Le désolé Brigadier, ses devoirs accomplis, se tenait mélancoliquement renfermé chez lui ; et depuis cette ténébreuse affaire la ferme de Blaisdell était devenue triste et silencieuse.

Le vieillard, la Tante Sarah, Lucy Day elle-même ne causaient que de l’absent.

Chose étrange ! « ce Burleigh » que, présent, elle avait repoussé, Lucy Day, la bizarre jeune fille, Lucy le pleurait jour et nuit, depuis sa disparition. Expliquera qui pourra ces oscillations de certains esprits féminins !… toujours est-il que la mort, en rayant Frazier du nombre des vivants, avait également effacé son souvenir de l’esprit de Lucy.

Quant à la Tante Sarah, elle avait toujours adoré Burleigh ; il était resté, envers et contre tous, son favori.

Les deux femmes, chaudement appuyées par Jerutha Jane Pope proclamaient donc sans cesse l’innocence de master Burleigh. Leur affectueuse obstination à cet égard réconfortait puissamment le Brigadier, qui au fond pensait comme elles.

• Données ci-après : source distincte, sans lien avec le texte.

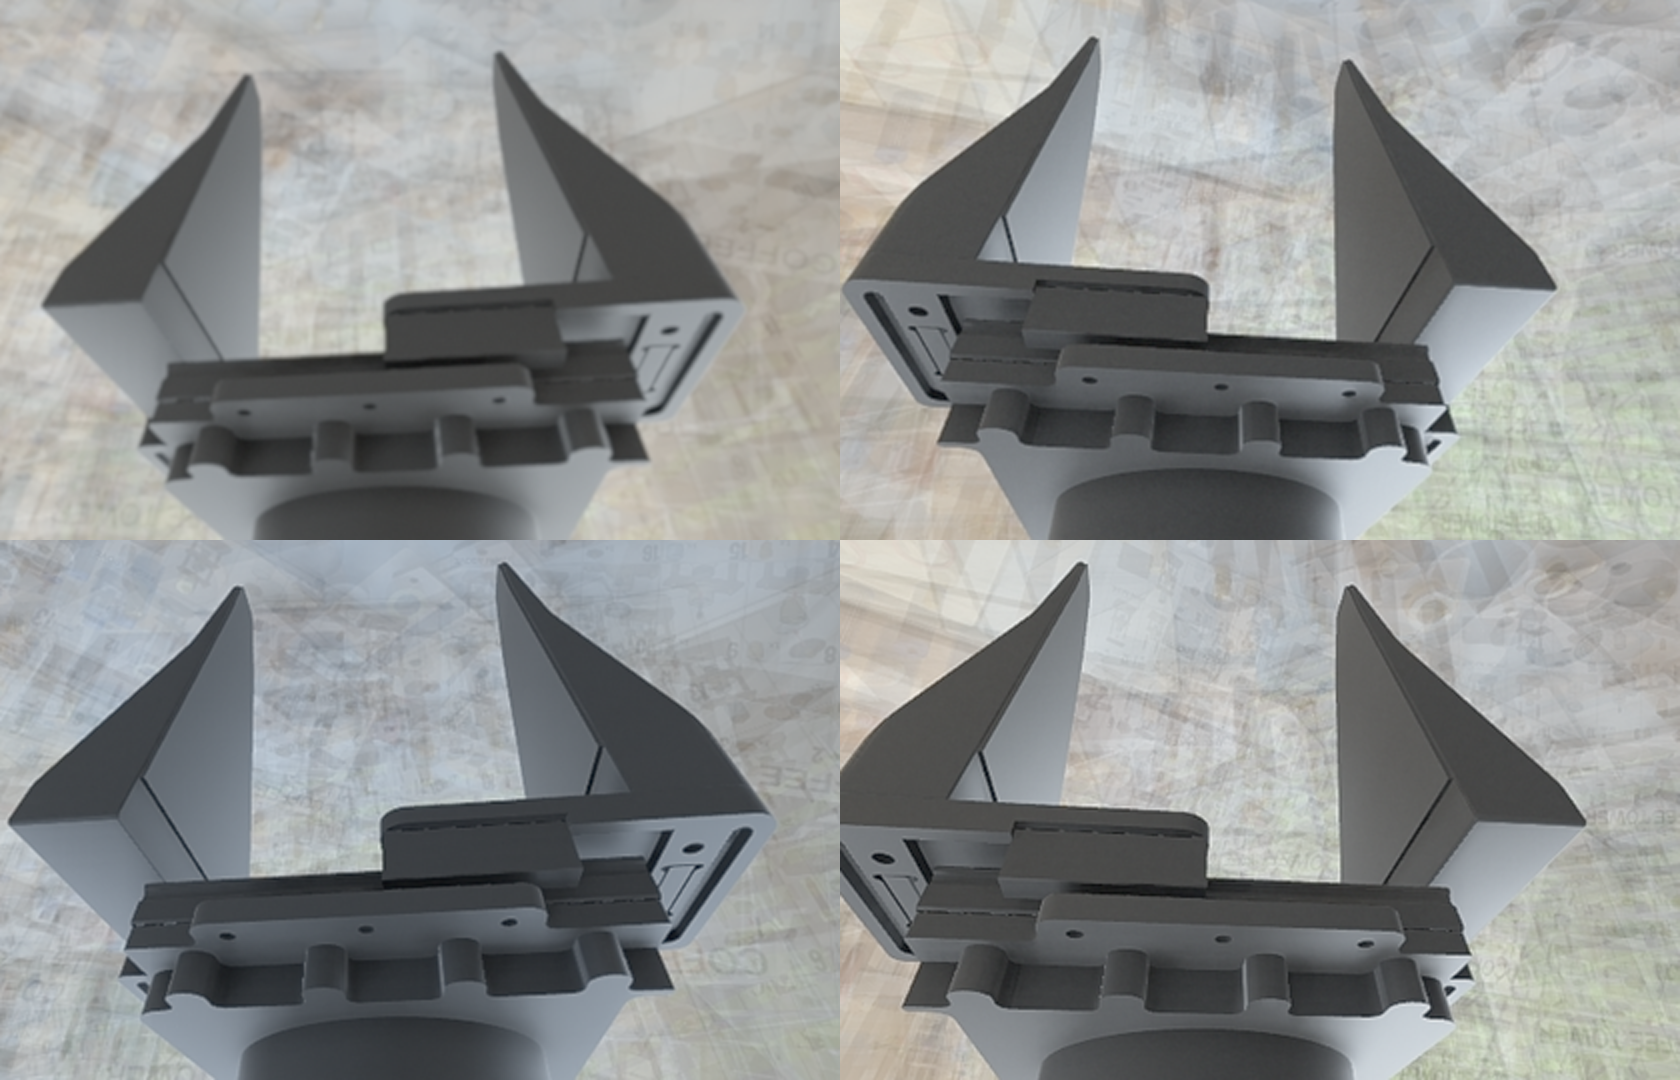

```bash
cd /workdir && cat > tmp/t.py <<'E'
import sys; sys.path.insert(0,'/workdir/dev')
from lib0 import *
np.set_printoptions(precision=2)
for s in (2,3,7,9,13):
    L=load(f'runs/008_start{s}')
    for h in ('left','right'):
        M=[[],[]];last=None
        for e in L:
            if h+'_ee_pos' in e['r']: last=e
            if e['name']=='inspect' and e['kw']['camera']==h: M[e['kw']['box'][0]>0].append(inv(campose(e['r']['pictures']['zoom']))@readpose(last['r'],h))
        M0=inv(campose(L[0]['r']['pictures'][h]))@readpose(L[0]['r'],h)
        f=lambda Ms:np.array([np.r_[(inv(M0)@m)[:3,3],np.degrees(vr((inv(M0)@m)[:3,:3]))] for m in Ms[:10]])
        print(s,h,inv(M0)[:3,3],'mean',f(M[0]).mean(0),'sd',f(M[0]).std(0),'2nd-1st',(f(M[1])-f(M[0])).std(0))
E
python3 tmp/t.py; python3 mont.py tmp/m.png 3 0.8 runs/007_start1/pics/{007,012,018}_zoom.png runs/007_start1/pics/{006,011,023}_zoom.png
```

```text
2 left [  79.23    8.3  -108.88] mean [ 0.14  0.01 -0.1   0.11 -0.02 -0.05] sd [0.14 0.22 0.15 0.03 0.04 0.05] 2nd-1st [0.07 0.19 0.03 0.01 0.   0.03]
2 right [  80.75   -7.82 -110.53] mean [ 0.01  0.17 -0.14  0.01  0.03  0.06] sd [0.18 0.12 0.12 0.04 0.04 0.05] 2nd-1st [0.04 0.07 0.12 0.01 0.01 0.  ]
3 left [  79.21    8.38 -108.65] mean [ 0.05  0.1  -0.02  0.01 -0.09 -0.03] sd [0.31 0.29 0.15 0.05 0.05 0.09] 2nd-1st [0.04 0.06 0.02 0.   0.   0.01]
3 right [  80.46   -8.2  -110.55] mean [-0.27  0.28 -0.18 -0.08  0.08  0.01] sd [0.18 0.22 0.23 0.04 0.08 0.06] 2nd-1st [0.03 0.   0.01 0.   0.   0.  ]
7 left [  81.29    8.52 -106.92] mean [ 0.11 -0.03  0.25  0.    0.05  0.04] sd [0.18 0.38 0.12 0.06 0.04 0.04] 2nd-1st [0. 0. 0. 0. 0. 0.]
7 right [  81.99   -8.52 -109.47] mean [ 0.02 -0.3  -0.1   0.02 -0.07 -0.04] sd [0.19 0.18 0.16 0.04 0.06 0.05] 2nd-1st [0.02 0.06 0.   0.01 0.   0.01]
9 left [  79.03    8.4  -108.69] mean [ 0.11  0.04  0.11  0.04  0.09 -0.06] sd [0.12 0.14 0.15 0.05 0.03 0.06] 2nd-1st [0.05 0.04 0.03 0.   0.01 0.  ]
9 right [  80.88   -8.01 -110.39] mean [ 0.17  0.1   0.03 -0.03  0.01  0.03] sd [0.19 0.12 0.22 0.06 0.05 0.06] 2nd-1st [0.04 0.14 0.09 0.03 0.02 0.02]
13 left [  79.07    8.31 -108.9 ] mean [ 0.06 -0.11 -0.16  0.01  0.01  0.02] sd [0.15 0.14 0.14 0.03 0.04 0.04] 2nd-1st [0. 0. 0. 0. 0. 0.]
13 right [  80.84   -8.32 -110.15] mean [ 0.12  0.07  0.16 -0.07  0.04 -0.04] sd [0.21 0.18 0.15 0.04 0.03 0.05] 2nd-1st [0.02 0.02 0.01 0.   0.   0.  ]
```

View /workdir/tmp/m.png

– Oh ! oui, disait Lucy, remuant à peine ses lèvres pâles, et serrant l’une contre l’autre ses mains froides et tremblantes ; si son bras a tué, c’était pour se défendre : l’autre était dur et hautain… il a été l’agresseur ; je connais master Burleigh, et je sais mieux que vous, Grand-Père, mieux que personne, combien il est incapable d’une mauvaise action ! Je donnerais ma vie pour gage de son innocence.

– Patience ! patience ! répétait le Brigadier ; s’il est innocent Dieu le défendra.

Et chacun, se recueillant dans la même pensée, poussait un profond soupir, puis gardait longuement le silence.